Once homeless, these D.C. peer educators will go on to help pull others up

correction
A previous version of this article incorrectly referred to the Peer Case Management Institute as Howard University's. The program was helmed by D.C.'s Department of Human Services in partnership with Howard. The article has been corrected.
Almost 10 years ago, Charlynn Green walked with her two children into a D.C. family homeless shelter, out of options and short on hope. She had been working minimum wage at a grocery store, triaging the last $20 of each paycheck — “trying to figure out if you want to put gas in the car or you want to eat” — when she lost housing, too.
But on Wednesday, Green walked onto the stage of a Howard University auditorium in a graduation cap, and took the lectern to address the 34 other graduates of D.C.’s first peer case management program seated before her.
“I’m nervous,” Green said.
“It’s okay!” a few yelled.
Like Green, the students had known homelessness.
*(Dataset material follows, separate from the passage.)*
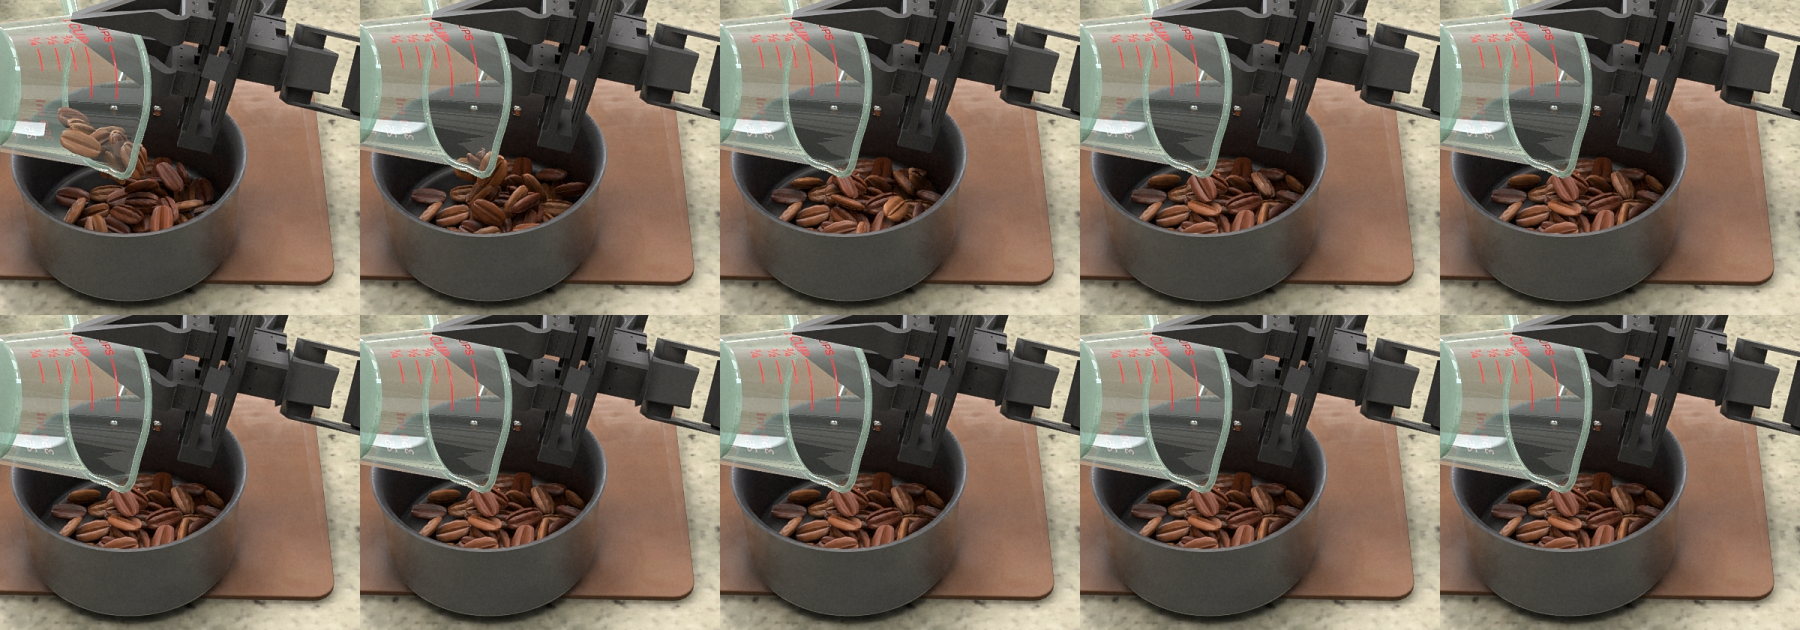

That was why they were here. In a first-of-its-kind program, the D.C. Department of Human Services’ Peer Case Management Institute is intended to prepare the graduates to bring their “lived experience” to work as case managers, helping to pull others out of homelessness by connecting them with the services they need. The program, in partnership with the Howard University School of Social Work, will expand D.C.’s capacity in the homeless services system, administrators said — particularly at a time when homelessness is on the rise and D.C. is struggling with a shortage of social workers, hampering the city’s efforts to end chronic homelessness.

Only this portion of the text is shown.